The Long Walk

Since I was in high school I have suffered from cluster headaches. Fortunately, it has been several years since I have suffered an episode. However, for years I lived with persistent daily bouts of scathing pain for weeks and sometimes months at a time. One of the things I discovered from living with pain was that over time, your ability to cope with fairly minor pain tended to decrease. It was like dealing with excruciating pain took so much physical and mental energy that when more garden variety pain from something as simple as an upset stomach or a stubbed toe came along, you just didn’t have the mental reserves left to deal with it.

I have thought of this fact fairly often over the past couple of months. If you’ve read my blog at all in the last few weeks, you already know that my family has been going through a difficult time and I have not been dealing with it all that well. Which has surprised me. Although our situation is terrible and could potentially get much worse, I’ve handled situations just as bad or worse without diving into the sort of despair and bitterness which I have been struggling with for the last few weeks. I have found myself questioning the very existence of God as well as His faithfulness and His good heart. Which, given all that He has seen me through before and my well established relationship with Him is ridiculous. I think that part of what has thrown me so off balance this time is precisely that I’ve been down this road so many times before, I’ve shown my faithfulness, I’ve trusted in God in the middle of an evil place. So why am I finding myself back on this road again? Haven’t I already gone over this ground and been found faithful? There’s really nothing to be gained by going back over all of this again – can’t we move on now? Just like with my cluster headaches, the fact that I had been through worse before seemed to be making it harder for me to deal with a fresh bout of struggle, not easier.
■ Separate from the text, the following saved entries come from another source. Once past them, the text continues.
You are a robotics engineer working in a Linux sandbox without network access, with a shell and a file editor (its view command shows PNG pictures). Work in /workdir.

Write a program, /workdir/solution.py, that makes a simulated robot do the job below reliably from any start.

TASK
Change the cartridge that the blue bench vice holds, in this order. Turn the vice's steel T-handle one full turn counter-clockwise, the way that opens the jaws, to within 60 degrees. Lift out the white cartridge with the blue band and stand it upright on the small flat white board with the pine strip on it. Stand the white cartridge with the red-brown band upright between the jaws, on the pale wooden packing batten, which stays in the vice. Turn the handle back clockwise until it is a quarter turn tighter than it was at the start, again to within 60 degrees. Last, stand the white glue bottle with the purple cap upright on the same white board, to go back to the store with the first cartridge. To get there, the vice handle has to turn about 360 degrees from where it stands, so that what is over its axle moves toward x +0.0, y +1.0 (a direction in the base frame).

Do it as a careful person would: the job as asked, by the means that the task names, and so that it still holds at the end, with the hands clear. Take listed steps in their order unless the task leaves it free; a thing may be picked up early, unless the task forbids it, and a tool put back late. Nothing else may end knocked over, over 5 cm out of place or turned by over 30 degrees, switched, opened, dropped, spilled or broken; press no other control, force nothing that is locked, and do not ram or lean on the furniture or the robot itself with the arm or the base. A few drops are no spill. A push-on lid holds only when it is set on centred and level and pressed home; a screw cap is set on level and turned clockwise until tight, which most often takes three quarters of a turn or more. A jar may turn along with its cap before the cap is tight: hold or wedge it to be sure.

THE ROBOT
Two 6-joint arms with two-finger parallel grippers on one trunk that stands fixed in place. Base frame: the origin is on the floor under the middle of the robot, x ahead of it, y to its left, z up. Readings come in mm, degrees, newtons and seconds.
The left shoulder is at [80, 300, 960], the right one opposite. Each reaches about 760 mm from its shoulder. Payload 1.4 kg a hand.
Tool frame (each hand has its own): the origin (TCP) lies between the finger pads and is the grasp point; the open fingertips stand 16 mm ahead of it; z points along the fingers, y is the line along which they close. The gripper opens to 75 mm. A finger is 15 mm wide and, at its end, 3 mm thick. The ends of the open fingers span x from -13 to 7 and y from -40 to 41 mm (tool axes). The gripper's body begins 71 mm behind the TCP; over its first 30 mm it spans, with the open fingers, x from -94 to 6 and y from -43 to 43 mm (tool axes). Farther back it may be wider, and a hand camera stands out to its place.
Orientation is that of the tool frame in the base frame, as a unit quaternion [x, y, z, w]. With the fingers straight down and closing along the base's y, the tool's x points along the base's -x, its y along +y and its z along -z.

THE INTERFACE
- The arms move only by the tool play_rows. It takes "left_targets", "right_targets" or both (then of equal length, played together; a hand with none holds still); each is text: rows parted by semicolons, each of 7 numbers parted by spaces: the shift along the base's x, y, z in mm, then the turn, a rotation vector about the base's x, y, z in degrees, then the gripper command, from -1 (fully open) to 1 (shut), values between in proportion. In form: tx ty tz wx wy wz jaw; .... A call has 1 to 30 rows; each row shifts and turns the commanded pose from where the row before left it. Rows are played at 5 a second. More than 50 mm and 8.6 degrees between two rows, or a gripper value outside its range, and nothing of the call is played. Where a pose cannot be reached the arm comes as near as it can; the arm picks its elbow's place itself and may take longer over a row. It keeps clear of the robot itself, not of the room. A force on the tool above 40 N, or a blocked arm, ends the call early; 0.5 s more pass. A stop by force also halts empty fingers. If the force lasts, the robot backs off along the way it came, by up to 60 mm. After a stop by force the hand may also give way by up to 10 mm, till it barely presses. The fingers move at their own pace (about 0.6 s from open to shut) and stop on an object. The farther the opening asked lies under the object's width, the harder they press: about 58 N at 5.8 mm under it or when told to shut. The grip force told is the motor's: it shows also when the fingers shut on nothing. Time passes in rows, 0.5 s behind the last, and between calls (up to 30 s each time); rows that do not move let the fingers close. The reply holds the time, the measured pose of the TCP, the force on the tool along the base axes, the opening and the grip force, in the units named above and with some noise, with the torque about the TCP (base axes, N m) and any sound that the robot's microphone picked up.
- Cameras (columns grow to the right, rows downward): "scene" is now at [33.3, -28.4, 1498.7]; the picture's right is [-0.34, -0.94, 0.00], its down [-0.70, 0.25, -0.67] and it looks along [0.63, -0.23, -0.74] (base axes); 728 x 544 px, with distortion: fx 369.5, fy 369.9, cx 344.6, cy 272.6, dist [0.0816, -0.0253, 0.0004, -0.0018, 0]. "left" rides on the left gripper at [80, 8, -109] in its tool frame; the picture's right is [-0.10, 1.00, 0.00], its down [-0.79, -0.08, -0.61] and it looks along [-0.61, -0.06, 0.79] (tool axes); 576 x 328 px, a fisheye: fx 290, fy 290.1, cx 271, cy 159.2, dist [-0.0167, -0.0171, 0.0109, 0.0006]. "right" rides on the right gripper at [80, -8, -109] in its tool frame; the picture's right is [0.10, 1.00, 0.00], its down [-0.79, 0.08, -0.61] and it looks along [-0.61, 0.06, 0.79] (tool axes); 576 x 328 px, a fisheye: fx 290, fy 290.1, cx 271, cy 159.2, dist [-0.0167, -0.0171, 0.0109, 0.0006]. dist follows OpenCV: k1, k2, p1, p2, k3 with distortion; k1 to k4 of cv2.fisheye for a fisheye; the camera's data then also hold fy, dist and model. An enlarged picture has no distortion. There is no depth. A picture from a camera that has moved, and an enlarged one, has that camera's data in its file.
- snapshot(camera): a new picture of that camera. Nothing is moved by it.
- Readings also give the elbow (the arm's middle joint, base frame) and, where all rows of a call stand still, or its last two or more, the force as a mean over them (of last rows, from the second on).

Fortunately, I have a copy of The Ransomed Heart, which is a collection of readings from John Eldredge’s works in my bathroom and I have frequently thumbed through this book and found some little string to hold onto. One day it was a couple of paragraphs on how easy it is to forget that God is real and faithful. This is why God told the Israelites to remember over and over and had them set up memorials at the sight of significant encounters with God. Even Jesus, when instructing us to practice the Eucharist tells us to do it for remembrance of him, so we won’t forget.

Today, I picked up the book and found this:

One of the most poisonous of all Satan’s whispers is simply, “Things will never change.” That lie kills expectation, trapping our heart forever in the present. To keep desire alive and flourishing, we must renew our vision for what lies ahead. Things will not always be like this . . .Julia Gatta describes impatience, discouragement and despair as the “noonday demons” most apt to beset the seasoned traveler. As the road grows long we grow weary; impatience and discouragement tempt us to forsake the way for some easier path.” (The Sacred Romance)

Isn’t that the truth? I too have found that the lie of “things will never change” can be an ever present spiritual taunt in trying situations. (This seems to be a particular problem in marriage, I think. You have a fight and you think that your spouse’s anger or bad attitude towards you is going to be the new “normal”. But that’s a whole other conversation.)

As I have struggled, especially with how pointless this whole thing seems to be, the thought has popped into my mind, “maybe this isn’t about you. Maybe this is so you can be a demonstration of faith for others around you. One of those ‘so they will see your good works and glorify God’ times.” But the thought seems too arrogant, too presumptuous to actually adopt.  Then today I also read this in The Ransomed Heart:

We run our race, we travel our journey, in the words of Hebrews, before ‘a great cloud of witnesses’ (12:1). When we face a decision to fall back or press on, the whole universe holds its breath – angels, demons, our friends and foes, and the Trinity itself – watching with bated breath to see what we will do. . . The question that lingers from the fall of Satan and the fall of man remains: Will anyone trust the great heart of the Father, or will we shrink back in faithless fear? . . . The great struggles of our heart reveal to the world our true identity: We really are the sons and daughters of God.” (The Sacred Romance)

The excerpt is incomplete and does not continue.